Quantum Neural Network applications to Protein Binding Affinity Predictions

Binding energy is a fundamental thermodynamic property that governs molecular interactions, playing a crucial role in fields such as healthcare and the natural sciences. It is particularly relevant in drug development, vaccine design, and other biomedical applications. Over the years, various methods have been developed to estimate protein binding energy, ranging from experimental techniques to computational approaches, with machine learning making significant contributions to this field. Although classical computing has demonstrated strong results in constructing predictive models, the variation of quantum computing for machine learning has emerged as a promising alternative.

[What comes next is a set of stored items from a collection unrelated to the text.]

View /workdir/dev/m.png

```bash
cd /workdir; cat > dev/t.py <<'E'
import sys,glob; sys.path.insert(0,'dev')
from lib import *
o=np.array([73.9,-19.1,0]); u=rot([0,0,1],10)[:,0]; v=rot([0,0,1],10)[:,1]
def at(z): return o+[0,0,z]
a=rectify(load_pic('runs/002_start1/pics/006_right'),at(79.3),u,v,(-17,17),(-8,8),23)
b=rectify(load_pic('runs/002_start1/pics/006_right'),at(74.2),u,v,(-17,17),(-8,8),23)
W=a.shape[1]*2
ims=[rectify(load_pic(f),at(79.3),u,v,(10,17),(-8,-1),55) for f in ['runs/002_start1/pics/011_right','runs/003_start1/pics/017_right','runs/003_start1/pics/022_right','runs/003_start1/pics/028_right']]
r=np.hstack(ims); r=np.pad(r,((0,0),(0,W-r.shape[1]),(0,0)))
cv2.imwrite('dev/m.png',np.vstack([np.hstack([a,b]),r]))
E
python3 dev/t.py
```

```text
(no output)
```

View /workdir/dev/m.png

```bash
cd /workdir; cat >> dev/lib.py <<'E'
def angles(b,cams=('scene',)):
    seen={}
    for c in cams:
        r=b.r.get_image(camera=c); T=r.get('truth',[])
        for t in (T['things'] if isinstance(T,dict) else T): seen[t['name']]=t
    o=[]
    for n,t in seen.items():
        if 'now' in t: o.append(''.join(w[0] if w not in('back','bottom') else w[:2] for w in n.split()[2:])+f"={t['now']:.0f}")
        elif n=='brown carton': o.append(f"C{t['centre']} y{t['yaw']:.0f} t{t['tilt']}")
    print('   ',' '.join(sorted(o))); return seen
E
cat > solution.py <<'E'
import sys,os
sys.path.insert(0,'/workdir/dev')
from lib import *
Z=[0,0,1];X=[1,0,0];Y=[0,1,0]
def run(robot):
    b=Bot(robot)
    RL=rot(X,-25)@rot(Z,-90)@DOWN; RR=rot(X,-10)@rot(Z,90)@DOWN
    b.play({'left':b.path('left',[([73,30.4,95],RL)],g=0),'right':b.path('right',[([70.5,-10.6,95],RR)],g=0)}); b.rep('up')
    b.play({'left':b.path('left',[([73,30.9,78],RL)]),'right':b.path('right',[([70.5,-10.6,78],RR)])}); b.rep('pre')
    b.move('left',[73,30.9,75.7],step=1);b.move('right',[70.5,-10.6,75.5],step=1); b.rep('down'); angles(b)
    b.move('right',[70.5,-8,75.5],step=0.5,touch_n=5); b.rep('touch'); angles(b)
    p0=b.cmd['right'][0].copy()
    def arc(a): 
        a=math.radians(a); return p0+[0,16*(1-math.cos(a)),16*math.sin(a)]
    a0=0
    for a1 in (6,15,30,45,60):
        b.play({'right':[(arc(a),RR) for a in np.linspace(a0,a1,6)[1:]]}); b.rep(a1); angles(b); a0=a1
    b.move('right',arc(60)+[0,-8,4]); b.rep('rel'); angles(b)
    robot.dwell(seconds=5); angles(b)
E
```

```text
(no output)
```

Quantum neural networks (QNNs) have gained traction as a research focus, raising the question of their potential advantages in predicting binding energies. To investigate this potential, this study explored the feasibility of QNNs for this task by proposing thirty variations of multilayer perceptron-based quantum neural networks. These variations span three distinct architectures, each incorporating ten different quantum circuits to configure their quantum layers. The performance of these quantum models was compared with that of a state-of-the-art classical multilayer perceptron-based artificial neural network, evaluating both accuracy and training time. A primary dataset was used for training, while two additional datasets containing entirely unseen samples were employed for testing. Results indicate that the quantum models achieved approximately 20% higher accuracy on one unseen dataset, although their accuracy was lower on the other datasets. Notably, quantum models exhibited training times several orders of magnitude shorter than their classical counterparts, highlighting their potential for efficient protein binding energy prediction.